Enlarged view: Night-time average 10-m air temperature in Zurich
Night-time average 10-m air temperature in Zurich simulated by the standard COSMO (upper row) and urbanized COSMO-DCEP model (lower row) during the heat wave event 22 June – 10 July 2015 (Mussetti et al, 2017). COSMO-DCEP at high resolution allows a better representation of the intra-urban variability of air temperature.
Enlarged view: Urban mapping of air temperatures at 2 m height
Urban mapping of air temperatures at 2 m height at 6 am in the city of Zürich showing the higher air temperatures during night and the cooling effect of the lake. 

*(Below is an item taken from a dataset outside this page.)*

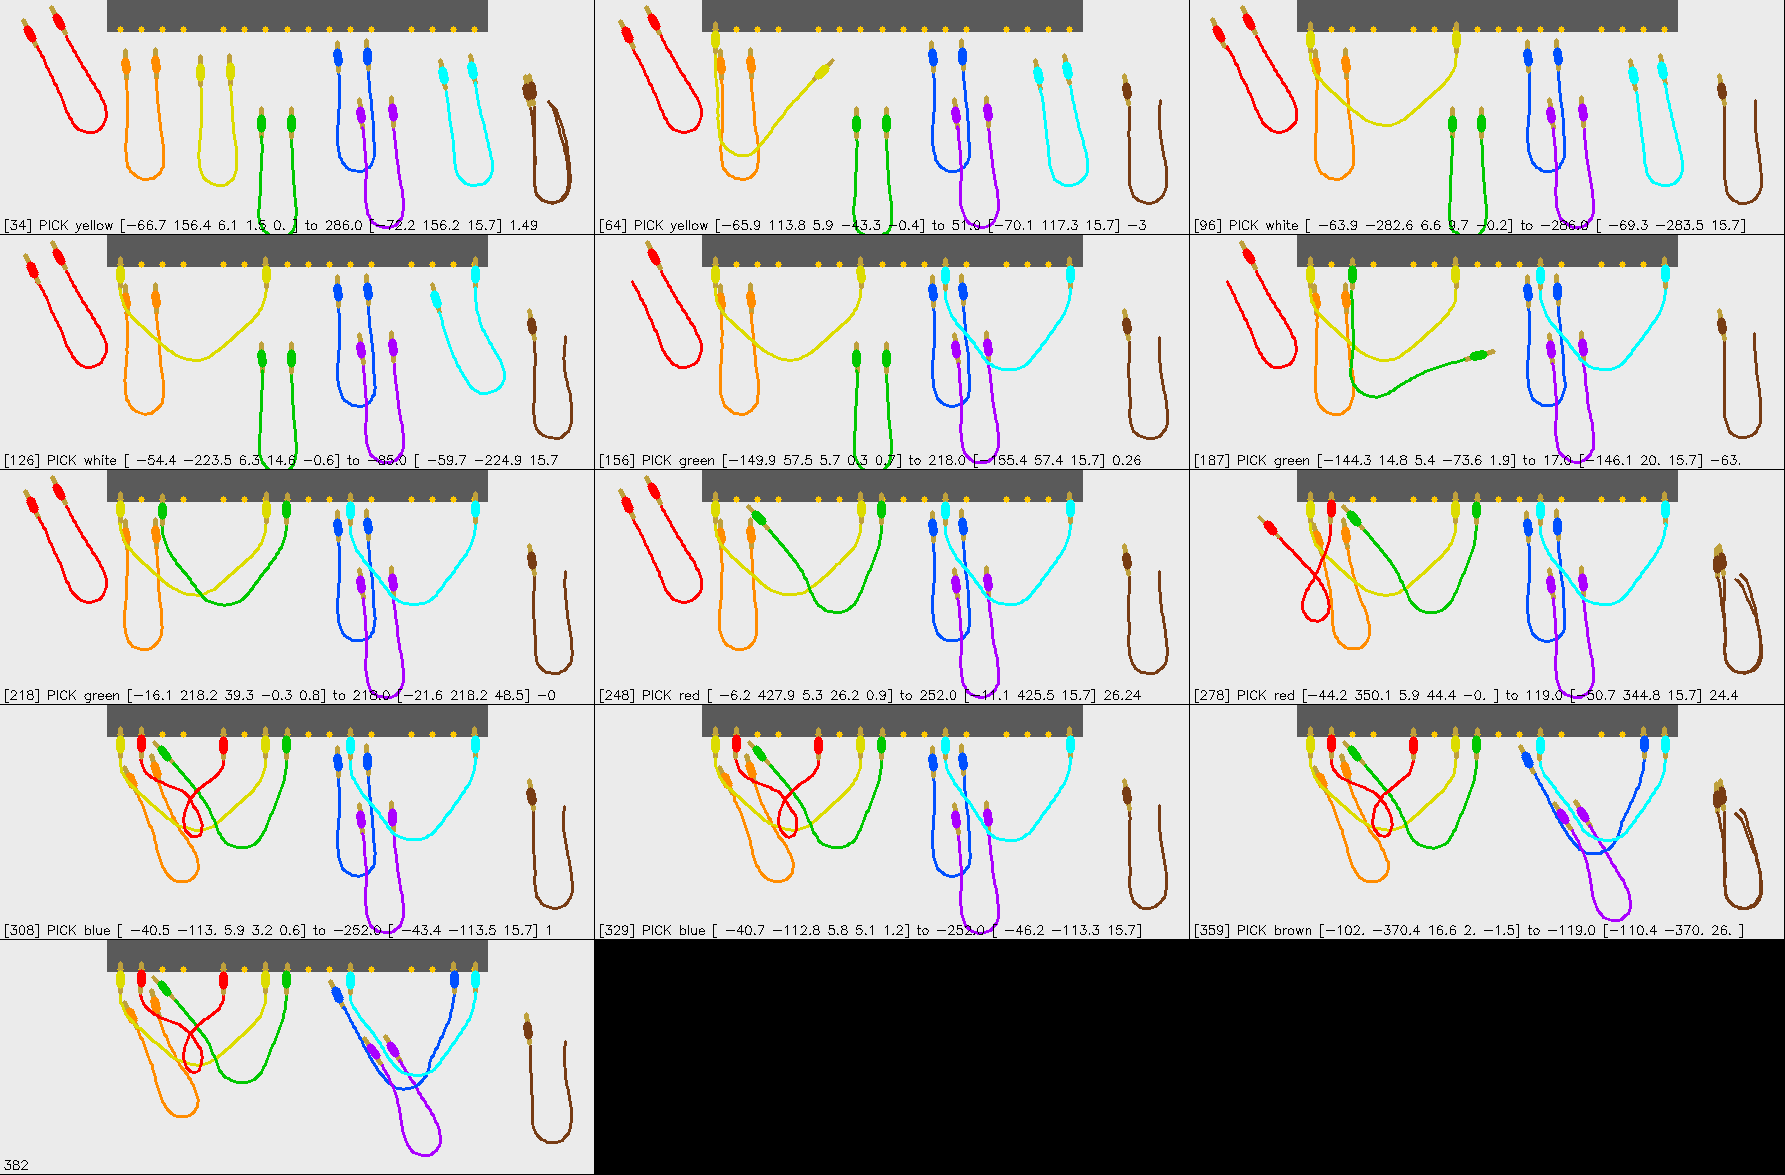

Enlarged view:  representation of urban in-canyon vegetation
In an ongoing PhD (G. Mussetti), an accurate representation of urban in-canyon vegetation (e.g. trees located inside the street canyon) is implemented into COSMO-DCEP. This will improve the urban climate modelling capability, allowing a city scale evaluation of urban climate adaptation strategies based on in-canyon vegetation.

Collaboration

This study occurs in the frame of a running internal Empa research project between Laboratory of Multiscale Studies in Building Physics (J. Carmeliet) and the Laboratory for Air Pollution / Environmental Technology (D. Brunner).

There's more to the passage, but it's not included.